In some embodiments, the air channel may be a level chamber arranged adjacent to the water storage unit. The level chamber may be connected to the water storage unit through a shared opening and the first end of the water delivery tube is connected to the level chamber, wherein the height difference between the shared opening and the second end of the water delivery tube causes water to flow from the water storage unit to the component of the household appliance.

In a second aspect, there is provided a household appliance comprising: the water delivery apparatus as described herein, and a steam generating unit, wherein the steam generating unit is the component of the household appliance at which water is utilized. In some embodiments, the household appliance may be a steam iron.

According to the aspects and embodiments described above, the limitations of existing techniques are addressed. In particular, the above-described aspects and

embodiments enable efficient and cost effective water delivery functionality to be realized within a household appliance without creating unwanted noise during operation of the household appliance. There is thus provided an improved water delivery apparatus and a household appliance comprising a water delivery apparatus.

These and other aspects of the disclosure will be apparent from and elucidated with reference to the embodiment(s) described hereinafter.

BRIEF DESCRIPTION OF THE DRAWINGS

For a better understanding of the embodiments, and to show more clearly how they may be carried into effect, reference will now be made, by way of example only, to the accompanying drawings, in which:

Fig. 1 is a block diagram of a water delivery apparatus according to an embodiment;

Fig. 2 illustrates a water delivery apparatus and a component at a household appliance, according to an embodiment; and

Fig. 3 illustrates a water delivery apparatus according to another embodiment.

DETAILED DESCRIPTION OF EMBODIMENTS

As noted above, there is provided an improved water delivery apparatus and a household appliance which address the existing problems.

Fig. 1 shows a block diagram of a water delivery apparatus 100 according to an embodiment, which can be implemented at a household appliance that makes use of water and/or steam in its typical functions, such as coffee appliances, steam cleaners, irons with steam generators, etc. The water delivery apparatus 100 comprises a water storage unit 110, an air channel 120, a water delivery tube 130, a flow adjustment unit 140, and a control unit 150. The water storage unit 110 is an air-tight container configured to store water. In some embodiments, the water storage unit 110 may be connected to a water supply.

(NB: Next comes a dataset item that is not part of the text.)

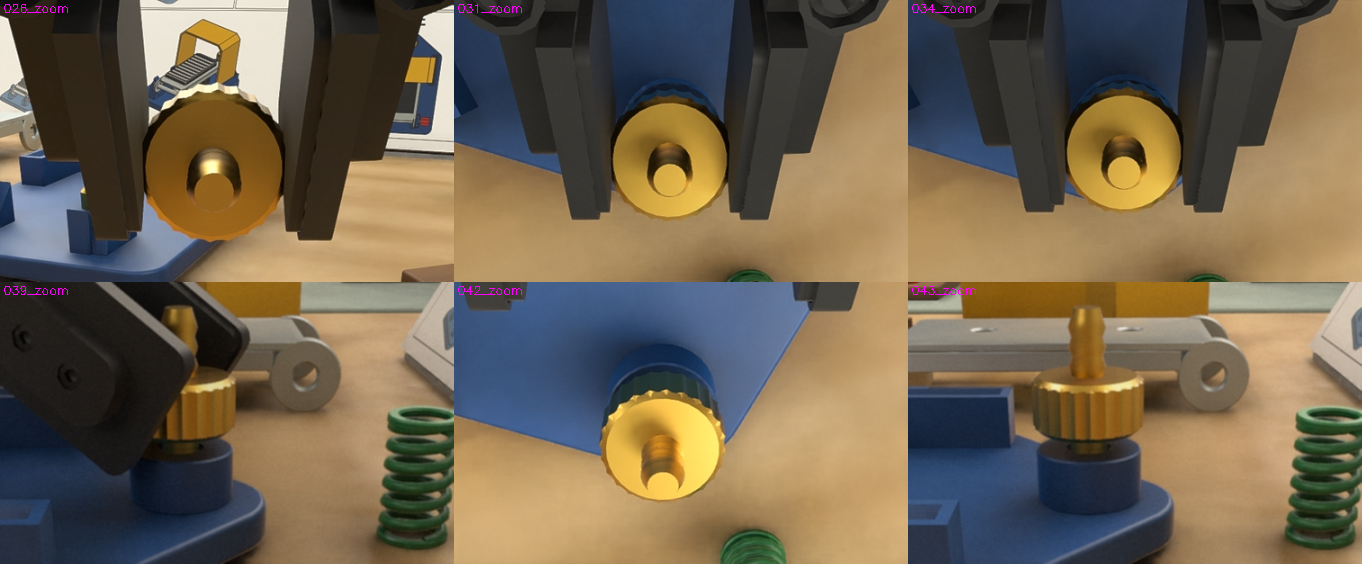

The air channel 120 is configured to allow air to enter the water storage unit 110 at a predetermined height level so as to regulate the water pressure in the water storage unit 110. In some embodiments, the air channel may be hollow tube. An example of these embodiments is illustrated in Fig. 2. In these embodiments, the hollow tube may be vertically arranged at the water storage unit 110. The hollow tube may have a top end located external to the water storage unit 110 and a bottom end arranged to be submerged in the water storage in the water storage unit 110. Moreover, in these embodiments, the water storage unit 110 may comprise a top opening through which the hollow tube is arranged, and an air-tight covering element (e.g. a lid) arranged to cover the top opening of the water storage unit 110.

In some alternative embodiments, instead of a hollow tube, the air channel may be a level chamber arranged adjacent to the water storage unit 110. An example of these embodiments is illustrated in Fig. 3.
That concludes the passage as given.